Silk satin, chiffon, tulle, lace, embroidered with silk thread and cord
Label ‘Armide Pont Street S.W.’

Opened by the Canadian actress Grace Pinder in 1906 after two years on the London stage, the label ‘Armide’s name reflects the theatrical background and artistic intentions of its glamorous founder. The Syrian femme fatale sorceress Armide from the time of the crusades had inspired several operas and plays since its first appearance in Torquato Tasso’s epic poem Gerusalemme Liberata in 1581. It should also be the title role of the Ballets Russes production Pavillon d’Armide a year after the founding of Grace Pinder’s business.

The vivid colours of this dress reflect the artistic influences that had become de rigueur by the early 1910s, a time of bold effects in the arts that influenced the couturier Paul Poiret’s orientalism, and the eastern-themed productions of the Ballets Russes. Contemporary artistic movements such as the Fauves used strong, non-naturalistic colours to evoke an emotional response in the viewer. A description of a different Armide dress in Northern Whig of 15th January 1910 illustrates how the dressmaker’s sense of colour was perceived: ‘in the lovely new shade of cerulean-blue soft satin, a colour which is very different to the rather crude blue which our grandmothers designated “sky”, and which was more suggestive of a German oleograph than “heaven” on a summer’s day.’ The bodice’s loosely executed geometric motifs, worked in silk thread and decorative cord on black tulle, recall those of Ballets Russes costumes. The untrimmed skirt is draped into a central knot just below knee level, another orientally-inspired feature laid claim to by Paul Poiret.

Born in British Columbia in 1884, the daughter of a wealthy railway engineer moved to London in 1904, where she and her sister Marjorie started their brief but successful acting careers. A page-filling photograph of the sisters in the Tatler is captioned with the announcement of her opening Armide.  In the following years, the business is mentioned repeatedly in the American Register as a London shopping recommendation.
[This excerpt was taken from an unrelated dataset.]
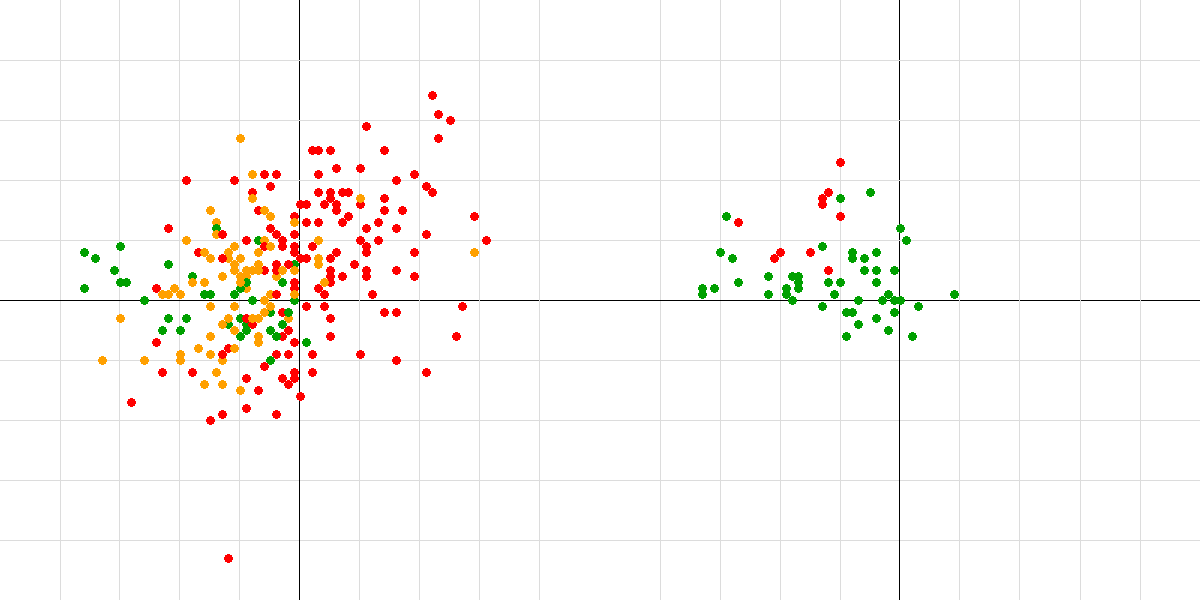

In 1911, Grace married Captain Horace Webber, and it seems that their purchase of Windley Hall, Derby and the birth of their daughter in 1914 were contributing factors to the closing of her business. In 1913, it is still listed in the Post office directory as ‘Armide Madame & Co, court dressmakers’, but during the First World War when Grace briefly returned to the stage to entertain British troops and support charities, there are no further known references to it. Her obituary in the 1932 Marylebone Mercury portrays her merely as Mrs. Horace Webber, with no mention of her maiden name, acting or fashion career.

The National portrait gallery holds several Bassano portraits of Grace as an actress and a Singer Sargent drawing in the Harvard collection that shows her in 1911, around the time when she would have designed our dress.